Although his magnetism and allure have clearly helped to accentuate his iconic status (after all, when has Hollywood ever made a film about Leon Trotsky?), it should be noted that his natural gifts went beyond the superficial. Che was intelligent and cultured, something which seemed to surprise those surveying him from Washington, as the FBI files on him chauvinistically note that he was “quite well read…. for a Latino”. Trilingual in Spanish, French and English (though he was somewhat self-conscious about ever speaking the latter in public), Che was also the significant military tactician in Fidel Castro’s guerilla warfare, and despite comically turning up at the wrong beach on the day of the Bay of Pigs invasion, was a rather accomplished soldier himself. He was also capable of learning on the job.  In the aftermath of the revolution, Castro was making a speech in front of a crowd of his supporters, in which he brought up the fact that he did not currently have a viable candidate for the post of Minister of Economy. He asked the crowd: “Is there an economist here?” Che enthusiastically stood up to Castro’s call, who promptly appointed him Minister of Economy without hesitation. After the speech, Castro enquired of Che: “I did not know you were an economist. I thought you were a doctor”. A confused Che responded, “Of course I’m not an economist. I thought you asked if there was a communist in the crowd”. Nonetheless, Guevara devoted himself to nine hours of economics lessons a day in addition to his other duties until he felt he had mastered sufficiently mastered the subject.

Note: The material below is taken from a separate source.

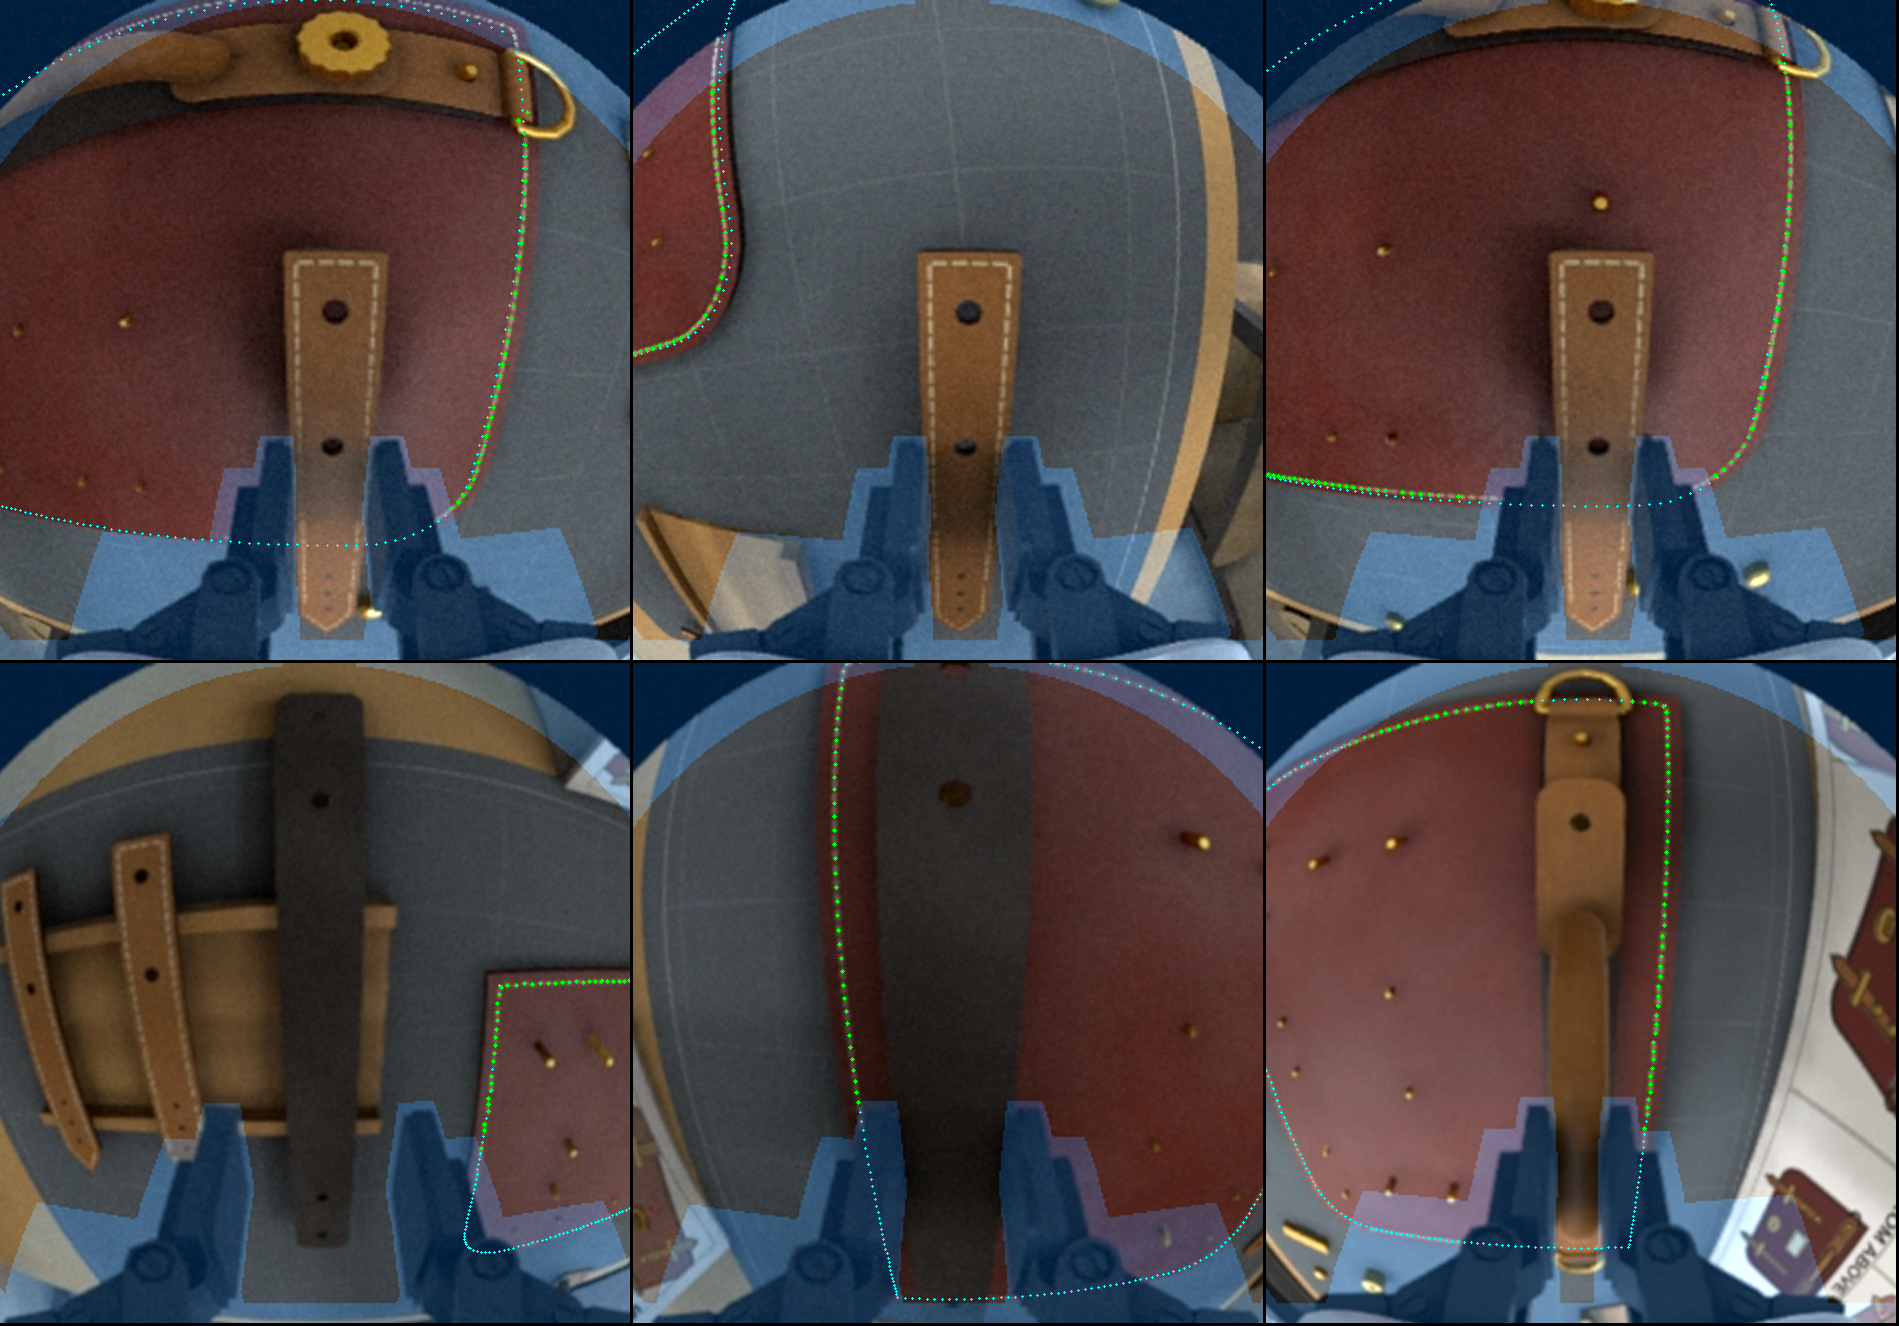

Much to the annoyance of the talk show host Glenn Beck, Korda’s photograph was silhouetted by an Irishman, Jim Fitzpatrick, and the resulting pop-art is now plastered on the t-shirts of millions of moody teenagers all around the world. Granted, many of these sexually confused adolescents are probably unaware of the identity of the man scowling out from their chest, but what a sweet victory for the martyred Argentine; the capitalist system churning out endless merchandise bearing the face of a communist radical whose legacy will now live on forever. Many of these obscurantist haranguers like Beck throw hissy fits at the romanticizing of Guevara by Hollywood. I once had the pleasure of tuning in to watch Beck interview Humberto Fontova on this very subject, and the exiled and disgraced Cuban writer tore into Che’s legacy, blasting him for imprisoning people for “listening to rock and roll”, and effectively setting up a “Stalinist dictatorship”. Aside from the fact that the former accusation is absurd and the latter merely laughable (to say Che detested Stalinism would be something of an understatement), it was nonetheless thrilling to watch such a pitiful spectacle of slander. Che’s defamers remain excellent entertainment, if only for the irate and incongruous mendacities they continue to spout. I hope this article enrages them.

Warmth emanates from every picture of the Comandante, and his handsome face will eternally remain a symbol for virtue and probity. Fontova baselessly asserts in “Exposing the Real Che Guevara and the Useful Idiots Who Idolise Him” that Ernesto’s last words before his death were “Do not shoot me. I am Che Guevera. I am worth more to you alive than dead”. However, most historical accounts are now generally in agreement that his parting diatribe was in fact this. “I know you are here to kill me. Shoot, coward, you are only going to kill a man”. These words, coupled with the image of him standing there, Christ-like, defiantly staring down his prospective assassin never fails in sending a shiver down my spine. The man who pulled that trigger was a Bolivian sergeant by the name of Mario Tehran. Five years ago, that same man had his sight repaired under a Cuban programme to offer free eye treatment across Latin America. Che gave up his life to see such compassion return to that continent, and it is remarkably pleasant to imagine the trademark picture watching over his legacy from a better place, as it has watched over so many teenage bedroom smooches.